BOSTON — The Lab Report section of BioArray News usually interviews individual researchers about the work they are doing with microarrays in their labs, either in clinical and research applications or improvements they are trying to make on existing technologies. This week, we take a look at a start-up firm, Wallingford, Conn.-based CyVera, which unveiled a prototype of its bead-based bioassay platform at IBC Life Sciences’ annual Chips to Hits conference here last week.
John Moon, CyVera’s chief technology officer, explained how the technology works in an interview with BioArray News at the conference. He displayed a small vial — roughly an inch long — that contained beads, which are little glass rods that have a holographically embedded code in them. The holographic image in each bead serves to diffract an incident laser beam into multiple diffracted components, which make up the optical signature of the bead code. The code can be read using a CCD camera or other imaging device.
“Because it’s a holographic code, the beads have to be oriented. And in any bead technology, you have to look at them one at a time,” Moon said. “So, what we came up with was a thing called a virtual cytometer.”
“The real claim to fame here is that we can put up to 24 digital bits of information in each one of these tiny glass rods. This really gives us an unlimited multiplexing capability, where we can have literally a code that goes up into the millions,” Moon said. “Obviously, not many people are interested in multiplexing a million things together, but at least you can do thousands very robustly, which is a definite market need right now.”
According to the firm, the platform is suited for use in gene expression, SNPs, and antibody/protein assays. But a key potential use is in molecular diagnostics.
“In the diagnostics space, we’re getting a lot of interest in the fact that since we have so many bits of code we can actually serialize our manufacturing and people can identify the date and time of the batch manufacturing of the particles,” Moon said. “So, we get all the benefits of the bead assays, such as the Luminex system, but we have a lot more multiplexing and a lot more traceability. That’s really our edge.”

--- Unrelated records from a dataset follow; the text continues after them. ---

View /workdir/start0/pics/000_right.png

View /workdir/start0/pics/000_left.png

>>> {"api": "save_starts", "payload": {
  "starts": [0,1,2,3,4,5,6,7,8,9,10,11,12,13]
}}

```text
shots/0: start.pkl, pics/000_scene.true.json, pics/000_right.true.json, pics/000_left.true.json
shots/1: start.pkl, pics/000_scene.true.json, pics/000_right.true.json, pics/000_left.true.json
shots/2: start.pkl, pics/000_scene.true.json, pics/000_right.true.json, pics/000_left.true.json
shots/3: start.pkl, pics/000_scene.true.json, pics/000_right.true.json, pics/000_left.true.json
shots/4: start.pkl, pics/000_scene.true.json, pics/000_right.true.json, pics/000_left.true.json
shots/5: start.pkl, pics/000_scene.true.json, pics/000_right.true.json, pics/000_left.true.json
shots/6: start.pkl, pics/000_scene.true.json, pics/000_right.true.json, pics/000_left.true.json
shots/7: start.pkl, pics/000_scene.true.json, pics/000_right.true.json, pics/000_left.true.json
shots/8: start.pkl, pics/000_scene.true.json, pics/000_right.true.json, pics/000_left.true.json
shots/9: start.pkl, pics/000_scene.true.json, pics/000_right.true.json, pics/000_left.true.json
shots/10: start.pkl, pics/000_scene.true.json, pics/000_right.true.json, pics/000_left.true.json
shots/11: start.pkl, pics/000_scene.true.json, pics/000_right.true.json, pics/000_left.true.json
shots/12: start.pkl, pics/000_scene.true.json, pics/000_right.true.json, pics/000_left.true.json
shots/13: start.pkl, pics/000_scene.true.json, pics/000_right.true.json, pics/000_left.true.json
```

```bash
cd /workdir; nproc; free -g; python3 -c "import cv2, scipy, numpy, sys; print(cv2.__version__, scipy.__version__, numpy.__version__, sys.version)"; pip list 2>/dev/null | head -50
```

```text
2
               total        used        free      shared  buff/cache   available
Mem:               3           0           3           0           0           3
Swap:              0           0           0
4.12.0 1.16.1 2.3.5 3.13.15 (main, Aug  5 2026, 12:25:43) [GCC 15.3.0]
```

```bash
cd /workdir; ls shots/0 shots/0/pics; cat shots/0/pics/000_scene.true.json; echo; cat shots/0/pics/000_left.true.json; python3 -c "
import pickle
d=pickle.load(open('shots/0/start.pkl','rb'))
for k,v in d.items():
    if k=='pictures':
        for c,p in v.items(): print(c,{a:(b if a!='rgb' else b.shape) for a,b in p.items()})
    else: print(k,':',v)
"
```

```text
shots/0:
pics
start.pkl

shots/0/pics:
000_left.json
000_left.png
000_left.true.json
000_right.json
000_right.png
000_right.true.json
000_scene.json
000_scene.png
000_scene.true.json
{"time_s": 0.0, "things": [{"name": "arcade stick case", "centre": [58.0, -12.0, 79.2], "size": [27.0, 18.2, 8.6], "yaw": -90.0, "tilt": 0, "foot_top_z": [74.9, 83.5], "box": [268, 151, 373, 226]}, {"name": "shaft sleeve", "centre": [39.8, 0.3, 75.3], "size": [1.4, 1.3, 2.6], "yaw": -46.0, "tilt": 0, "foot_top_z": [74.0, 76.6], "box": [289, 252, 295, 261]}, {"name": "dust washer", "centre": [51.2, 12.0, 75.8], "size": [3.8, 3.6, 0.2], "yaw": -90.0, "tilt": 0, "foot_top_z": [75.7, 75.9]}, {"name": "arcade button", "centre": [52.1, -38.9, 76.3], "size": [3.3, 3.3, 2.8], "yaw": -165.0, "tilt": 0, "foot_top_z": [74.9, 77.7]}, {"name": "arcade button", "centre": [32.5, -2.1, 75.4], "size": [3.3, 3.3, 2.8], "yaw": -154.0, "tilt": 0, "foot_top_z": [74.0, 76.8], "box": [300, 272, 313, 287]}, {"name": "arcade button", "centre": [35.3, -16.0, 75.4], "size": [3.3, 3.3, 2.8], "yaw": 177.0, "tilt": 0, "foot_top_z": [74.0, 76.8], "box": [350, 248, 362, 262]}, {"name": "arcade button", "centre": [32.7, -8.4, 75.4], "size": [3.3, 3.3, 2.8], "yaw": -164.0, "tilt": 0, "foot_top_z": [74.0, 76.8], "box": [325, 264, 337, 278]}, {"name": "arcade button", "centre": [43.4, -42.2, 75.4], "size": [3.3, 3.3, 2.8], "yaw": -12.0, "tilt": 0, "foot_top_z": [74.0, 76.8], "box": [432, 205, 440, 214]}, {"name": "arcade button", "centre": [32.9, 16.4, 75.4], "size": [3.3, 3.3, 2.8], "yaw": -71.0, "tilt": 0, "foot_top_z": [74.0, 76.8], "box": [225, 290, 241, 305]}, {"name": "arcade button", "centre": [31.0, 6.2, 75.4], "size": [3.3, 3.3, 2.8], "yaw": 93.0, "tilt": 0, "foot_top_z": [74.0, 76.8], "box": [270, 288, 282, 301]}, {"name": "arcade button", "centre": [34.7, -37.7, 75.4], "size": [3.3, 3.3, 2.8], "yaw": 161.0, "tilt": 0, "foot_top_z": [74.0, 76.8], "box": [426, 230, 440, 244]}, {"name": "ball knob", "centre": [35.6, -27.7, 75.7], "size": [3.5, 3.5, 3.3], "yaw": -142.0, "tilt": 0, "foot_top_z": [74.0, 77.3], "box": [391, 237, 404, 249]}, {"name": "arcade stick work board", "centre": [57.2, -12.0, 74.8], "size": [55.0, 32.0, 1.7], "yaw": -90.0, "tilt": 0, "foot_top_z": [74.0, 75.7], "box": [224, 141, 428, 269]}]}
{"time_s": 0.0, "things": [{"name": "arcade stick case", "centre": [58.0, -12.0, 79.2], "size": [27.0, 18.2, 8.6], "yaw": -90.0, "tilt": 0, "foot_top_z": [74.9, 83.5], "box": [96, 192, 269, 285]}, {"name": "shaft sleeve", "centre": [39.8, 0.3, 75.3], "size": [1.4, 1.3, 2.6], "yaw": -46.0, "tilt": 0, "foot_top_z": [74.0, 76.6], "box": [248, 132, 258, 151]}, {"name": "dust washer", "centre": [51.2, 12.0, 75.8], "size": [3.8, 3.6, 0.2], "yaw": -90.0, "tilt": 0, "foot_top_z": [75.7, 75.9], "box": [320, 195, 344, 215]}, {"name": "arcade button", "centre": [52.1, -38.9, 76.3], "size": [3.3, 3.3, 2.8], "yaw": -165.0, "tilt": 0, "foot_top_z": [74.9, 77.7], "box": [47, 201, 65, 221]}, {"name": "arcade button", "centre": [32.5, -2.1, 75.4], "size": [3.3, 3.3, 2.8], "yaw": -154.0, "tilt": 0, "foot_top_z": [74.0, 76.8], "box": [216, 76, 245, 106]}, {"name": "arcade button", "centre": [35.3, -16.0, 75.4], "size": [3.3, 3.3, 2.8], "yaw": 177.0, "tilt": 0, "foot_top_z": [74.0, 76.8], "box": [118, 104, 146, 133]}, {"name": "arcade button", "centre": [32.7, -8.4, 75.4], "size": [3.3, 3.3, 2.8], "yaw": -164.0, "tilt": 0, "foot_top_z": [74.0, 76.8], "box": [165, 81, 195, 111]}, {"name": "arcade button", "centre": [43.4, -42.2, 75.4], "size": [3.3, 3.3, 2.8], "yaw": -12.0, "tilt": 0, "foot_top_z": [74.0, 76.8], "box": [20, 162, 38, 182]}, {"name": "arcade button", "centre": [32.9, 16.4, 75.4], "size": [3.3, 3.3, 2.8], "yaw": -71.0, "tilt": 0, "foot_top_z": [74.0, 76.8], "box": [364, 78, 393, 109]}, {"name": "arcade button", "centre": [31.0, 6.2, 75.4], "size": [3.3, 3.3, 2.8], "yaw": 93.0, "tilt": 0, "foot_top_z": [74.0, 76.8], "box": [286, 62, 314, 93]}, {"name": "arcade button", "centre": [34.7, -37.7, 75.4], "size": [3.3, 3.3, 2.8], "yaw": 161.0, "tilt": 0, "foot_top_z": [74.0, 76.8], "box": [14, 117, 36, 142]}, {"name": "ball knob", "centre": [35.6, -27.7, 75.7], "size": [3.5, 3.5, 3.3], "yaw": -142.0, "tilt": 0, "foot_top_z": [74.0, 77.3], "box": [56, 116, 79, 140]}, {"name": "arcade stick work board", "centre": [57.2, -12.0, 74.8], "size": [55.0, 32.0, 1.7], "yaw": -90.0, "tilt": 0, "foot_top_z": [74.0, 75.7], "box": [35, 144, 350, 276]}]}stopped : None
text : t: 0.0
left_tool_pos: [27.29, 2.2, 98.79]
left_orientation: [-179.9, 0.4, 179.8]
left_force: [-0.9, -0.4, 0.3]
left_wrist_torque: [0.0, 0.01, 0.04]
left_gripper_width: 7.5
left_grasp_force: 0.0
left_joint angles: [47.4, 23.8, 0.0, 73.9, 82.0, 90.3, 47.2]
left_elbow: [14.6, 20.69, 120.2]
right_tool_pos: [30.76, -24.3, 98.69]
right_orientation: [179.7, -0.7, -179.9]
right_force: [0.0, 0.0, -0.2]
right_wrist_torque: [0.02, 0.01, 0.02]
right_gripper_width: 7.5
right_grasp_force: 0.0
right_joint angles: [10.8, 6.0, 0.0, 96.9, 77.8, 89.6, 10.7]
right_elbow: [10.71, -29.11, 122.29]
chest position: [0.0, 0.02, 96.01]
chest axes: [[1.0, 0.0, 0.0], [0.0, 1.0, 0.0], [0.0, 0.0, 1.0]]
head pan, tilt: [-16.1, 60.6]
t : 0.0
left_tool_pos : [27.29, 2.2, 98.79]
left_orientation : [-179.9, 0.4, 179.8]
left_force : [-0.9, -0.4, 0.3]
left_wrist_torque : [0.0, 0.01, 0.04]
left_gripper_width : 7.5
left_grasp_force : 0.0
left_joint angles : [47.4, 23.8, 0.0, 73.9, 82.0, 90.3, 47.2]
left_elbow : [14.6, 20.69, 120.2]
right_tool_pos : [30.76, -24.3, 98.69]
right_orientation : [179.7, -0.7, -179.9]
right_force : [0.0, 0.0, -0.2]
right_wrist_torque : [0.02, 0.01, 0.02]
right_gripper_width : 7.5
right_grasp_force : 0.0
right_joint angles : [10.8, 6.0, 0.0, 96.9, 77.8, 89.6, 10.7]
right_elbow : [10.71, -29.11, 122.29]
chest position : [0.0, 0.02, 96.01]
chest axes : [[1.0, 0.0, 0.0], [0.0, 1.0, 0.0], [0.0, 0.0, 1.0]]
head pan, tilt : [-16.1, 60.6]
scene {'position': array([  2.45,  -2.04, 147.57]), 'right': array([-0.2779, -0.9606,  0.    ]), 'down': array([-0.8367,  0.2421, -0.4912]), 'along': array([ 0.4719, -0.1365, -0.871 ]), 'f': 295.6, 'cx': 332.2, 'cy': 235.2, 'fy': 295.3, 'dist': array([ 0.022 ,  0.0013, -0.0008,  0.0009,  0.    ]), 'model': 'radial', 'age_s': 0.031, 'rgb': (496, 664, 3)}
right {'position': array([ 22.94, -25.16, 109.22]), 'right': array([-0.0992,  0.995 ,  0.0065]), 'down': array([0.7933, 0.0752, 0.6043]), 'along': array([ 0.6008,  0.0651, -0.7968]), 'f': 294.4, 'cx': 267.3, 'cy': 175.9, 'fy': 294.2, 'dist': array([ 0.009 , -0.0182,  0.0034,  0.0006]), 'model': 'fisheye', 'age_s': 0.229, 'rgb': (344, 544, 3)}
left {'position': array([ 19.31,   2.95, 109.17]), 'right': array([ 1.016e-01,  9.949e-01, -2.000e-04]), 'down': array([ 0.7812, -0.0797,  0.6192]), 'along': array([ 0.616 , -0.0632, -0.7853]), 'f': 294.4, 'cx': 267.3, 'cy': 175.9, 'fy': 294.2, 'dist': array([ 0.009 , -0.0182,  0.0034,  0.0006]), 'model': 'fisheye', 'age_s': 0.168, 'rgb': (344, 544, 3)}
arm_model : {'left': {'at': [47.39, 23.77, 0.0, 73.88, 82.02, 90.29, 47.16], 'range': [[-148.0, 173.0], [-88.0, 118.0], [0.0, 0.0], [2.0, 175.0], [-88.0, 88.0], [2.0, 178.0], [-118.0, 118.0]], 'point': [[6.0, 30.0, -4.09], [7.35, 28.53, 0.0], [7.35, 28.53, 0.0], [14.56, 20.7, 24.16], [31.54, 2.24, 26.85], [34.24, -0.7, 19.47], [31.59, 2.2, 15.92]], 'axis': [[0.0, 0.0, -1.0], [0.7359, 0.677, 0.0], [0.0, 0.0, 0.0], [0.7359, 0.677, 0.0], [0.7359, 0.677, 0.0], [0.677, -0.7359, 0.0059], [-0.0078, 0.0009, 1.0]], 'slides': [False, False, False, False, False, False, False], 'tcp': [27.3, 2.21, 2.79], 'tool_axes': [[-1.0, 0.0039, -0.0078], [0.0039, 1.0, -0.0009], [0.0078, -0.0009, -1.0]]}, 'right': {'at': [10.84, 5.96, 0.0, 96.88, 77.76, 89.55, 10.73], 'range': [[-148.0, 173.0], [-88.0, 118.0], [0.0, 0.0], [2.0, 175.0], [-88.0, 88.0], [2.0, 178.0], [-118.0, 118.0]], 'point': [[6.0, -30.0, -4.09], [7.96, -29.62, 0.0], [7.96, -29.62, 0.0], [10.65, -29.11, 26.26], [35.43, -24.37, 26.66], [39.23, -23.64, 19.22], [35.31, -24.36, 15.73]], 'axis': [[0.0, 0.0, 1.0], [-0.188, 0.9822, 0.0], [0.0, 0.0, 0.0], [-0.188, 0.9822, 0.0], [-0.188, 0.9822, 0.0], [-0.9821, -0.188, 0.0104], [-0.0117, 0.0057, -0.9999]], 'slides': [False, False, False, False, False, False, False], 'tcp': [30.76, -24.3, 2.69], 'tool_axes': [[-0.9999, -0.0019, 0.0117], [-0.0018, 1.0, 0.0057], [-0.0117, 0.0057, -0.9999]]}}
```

Moon said that since the beads are made entirely of silica glass, “you can use all of the standard surface chemistries that are out there. We put either DNA or protein capture agents on them.”
The system takes particles and sucks them out of a 96-well plate and puts them on a “groove plate.” Then, a pulsating flow pushes them across the groove plate, and the beads line up with a high-packing density. “Now you basically have something like an array of particles that are lined up in a row in several different rows,” Moon explained. “Then we just scan back and forth with the laser. It’s a two-color system right now. The code is read out with a green laser, although it can be read out with any color you want. That allows us to do competitive gene expression assays.”
“But all of that happens behind the scenes. To a user, all they’re going to do is take a 96-well plate and put it in the machine and press a button,” he said.
He noted that the code in the particles has nothing to do with fluorescence. “So, you’re completely free with any kind of labeling technology or anything you’d like to do. There’s no interference at all,” Moon said. “The glass is non-fluorescent, too, so it doesn’t interfere with the biology.”
CyVera will be in beta testing early next year and expects a commercial launch in about nine months, according to CFO Terrence Brennan. The firm plans to partner, particularly on the content side, for nucleic acids, etc. “In time, we’ll build up our own library for different applications out there. But for now, we’ll partner. The instrument we’ll sell directly,” Brennan told BioArray News.
The firm was spun out of CIDRA, an industrial sensors manufacturer, in December 2003. “CyVera’s end markets were a little bit far afield from CIDRA’s end markets, so we decided to spin it out,” Brennan said.
When CyVera spun out, it took $5 million in cash, $2 million in assets, all the intellectual property, and a team of 18 employees from CIDRA. In return, CIDRA received equity but immediately issued that equity as a dividend to its shareholders. “We are completely separate from CIDRA,” Brennan said. “And right now we’re raising our Series B round.”
The firm hopes to raise somewhere in the area of $10 million in the round, but the details have not been set yet. “That first $5 million will probably carry us through mid-2005,” Brennan said.